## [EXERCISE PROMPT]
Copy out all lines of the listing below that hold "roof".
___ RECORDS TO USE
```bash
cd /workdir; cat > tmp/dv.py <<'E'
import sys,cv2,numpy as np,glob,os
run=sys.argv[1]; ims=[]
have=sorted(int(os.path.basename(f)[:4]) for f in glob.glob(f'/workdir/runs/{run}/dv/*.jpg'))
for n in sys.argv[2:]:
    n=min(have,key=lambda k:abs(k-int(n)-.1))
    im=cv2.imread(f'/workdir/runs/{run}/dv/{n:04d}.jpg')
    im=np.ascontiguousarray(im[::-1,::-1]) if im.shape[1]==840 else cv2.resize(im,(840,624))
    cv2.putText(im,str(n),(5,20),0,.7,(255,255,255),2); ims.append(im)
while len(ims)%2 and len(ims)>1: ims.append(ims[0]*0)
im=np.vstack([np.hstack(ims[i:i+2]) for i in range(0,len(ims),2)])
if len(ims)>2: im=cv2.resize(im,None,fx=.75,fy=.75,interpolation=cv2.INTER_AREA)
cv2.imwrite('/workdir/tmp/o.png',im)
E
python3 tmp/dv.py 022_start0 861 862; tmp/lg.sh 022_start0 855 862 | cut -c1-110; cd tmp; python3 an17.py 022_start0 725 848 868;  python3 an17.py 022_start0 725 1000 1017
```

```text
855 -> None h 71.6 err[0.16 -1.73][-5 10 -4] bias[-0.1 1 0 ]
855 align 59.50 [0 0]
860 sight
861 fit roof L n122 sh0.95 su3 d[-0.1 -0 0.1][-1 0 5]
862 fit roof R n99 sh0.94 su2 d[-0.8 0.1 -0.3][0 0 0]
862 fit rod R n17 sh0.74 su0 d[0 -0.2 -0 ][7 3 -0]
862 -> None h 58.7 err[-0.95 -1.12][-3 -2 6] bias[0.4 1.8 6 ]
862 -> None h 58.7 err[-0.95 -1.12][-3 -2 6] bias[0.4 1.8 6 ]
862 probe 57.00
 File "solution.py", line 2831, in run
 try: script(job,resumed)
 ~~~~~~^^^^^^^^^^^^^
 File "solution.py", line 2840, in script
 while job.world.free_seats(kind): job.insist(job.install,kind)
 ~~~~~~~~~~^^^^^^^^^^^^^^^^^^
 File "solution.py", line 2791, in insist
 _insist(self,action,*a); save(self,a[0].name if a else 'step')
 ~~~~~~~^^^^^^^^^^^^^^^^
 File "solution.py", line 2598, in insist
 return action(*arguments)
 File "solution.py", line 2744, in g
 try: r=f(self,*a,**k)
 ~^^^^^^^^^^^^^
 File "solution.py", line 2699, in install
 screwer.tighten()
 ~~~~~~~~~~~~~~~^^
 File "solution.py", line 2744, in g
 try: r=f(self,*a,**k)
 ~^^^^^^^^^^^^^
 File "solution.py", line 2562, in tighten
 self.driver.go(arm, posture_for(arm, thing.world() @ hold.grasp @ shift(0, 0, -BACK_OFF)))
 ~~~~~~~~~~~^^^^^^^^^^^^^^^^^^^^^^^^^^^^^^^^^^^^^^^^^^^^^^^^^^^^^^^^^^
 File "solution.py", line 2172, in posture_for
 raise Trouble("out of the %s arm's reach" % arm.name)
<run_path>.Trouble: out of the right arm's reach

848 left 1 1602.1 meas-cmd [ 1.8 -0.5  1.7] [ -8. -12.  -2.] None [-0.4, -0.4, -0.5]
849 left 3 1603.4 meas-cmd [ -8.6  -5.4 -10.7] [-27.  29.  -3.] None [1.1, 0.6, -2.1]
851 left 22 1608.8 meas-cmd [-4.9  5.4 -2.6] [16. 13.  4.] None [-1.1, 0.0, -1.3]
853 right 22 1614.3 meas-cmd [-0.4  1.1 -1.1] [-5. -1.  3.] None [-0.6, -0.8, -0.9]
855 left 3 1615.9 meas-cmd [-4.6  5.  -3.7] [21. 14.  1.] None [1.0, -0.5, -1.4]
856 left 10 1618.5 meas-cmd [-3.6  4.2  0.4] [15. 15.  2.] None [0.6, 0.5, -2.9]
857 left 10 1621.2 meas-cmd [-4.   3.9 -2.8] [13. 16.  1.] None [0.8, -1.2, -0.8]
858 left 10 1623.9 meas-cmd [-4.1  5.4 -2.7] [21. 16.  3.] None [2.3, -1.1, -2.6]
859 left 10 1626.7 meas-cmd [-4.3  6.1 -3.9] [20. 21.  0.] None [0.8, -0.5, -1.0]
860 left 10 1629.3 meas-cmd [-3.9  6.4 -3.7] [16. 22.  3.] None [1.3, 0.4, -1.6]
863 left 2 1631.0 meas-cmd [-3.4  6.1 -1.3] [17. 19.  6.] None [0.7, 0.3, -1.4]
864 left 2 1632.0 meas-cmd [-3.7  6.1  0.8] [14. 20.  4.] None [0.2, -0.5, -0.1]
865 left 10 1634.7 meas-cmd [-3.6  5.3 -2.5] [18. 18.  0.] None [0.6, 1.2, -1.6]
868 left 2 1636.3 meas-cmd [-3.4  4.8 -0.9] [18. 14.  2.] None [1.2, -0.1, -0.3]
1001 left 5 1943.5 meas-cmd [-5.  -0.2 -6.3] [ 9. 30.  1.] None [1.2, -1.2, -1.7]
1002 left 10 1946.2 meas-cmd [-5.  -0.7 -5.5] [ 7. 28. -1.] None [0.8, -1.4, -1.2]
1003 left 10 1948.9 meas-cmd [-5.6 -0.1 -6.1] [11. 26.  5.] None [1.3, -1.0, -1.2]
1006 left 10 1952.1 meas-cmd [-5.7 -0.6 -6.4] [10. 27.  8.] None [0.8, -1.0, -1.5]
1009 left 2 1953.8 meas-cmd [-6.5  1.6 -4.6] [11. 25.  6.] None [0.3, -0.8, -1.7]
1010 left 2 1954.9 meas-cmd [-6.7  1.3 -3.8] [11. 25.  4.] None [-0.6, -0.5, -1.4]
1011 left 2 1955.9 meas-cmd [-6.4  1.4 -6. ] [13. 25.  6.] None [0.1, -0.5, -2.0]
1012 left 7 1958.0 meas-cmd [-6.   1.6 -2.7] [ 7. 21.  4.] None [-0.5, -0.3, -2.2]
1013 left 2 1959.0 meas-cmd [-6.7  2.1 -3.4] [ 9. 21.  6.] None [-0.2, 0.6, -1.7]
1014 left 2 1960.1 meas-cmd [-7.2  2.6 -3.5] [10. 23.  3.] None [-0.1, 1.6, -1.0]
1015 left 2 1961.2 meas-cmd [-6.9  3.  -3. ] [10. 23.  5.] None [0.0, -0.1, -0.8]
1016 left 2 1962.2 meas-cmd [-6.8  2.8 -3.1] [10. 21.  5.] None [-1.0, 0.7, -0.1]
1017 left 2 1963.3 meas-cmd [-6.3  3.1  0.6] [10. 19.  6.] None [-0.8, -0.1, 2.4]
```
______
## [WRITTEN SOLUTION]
861 fit roof L n122 sh0.95 su3 d[-0.1 -0 0.1][-1 0 5]
862 fit roof R n99 sh0.94 su2 d[-0.8 0.1 -0.3][0 0 0]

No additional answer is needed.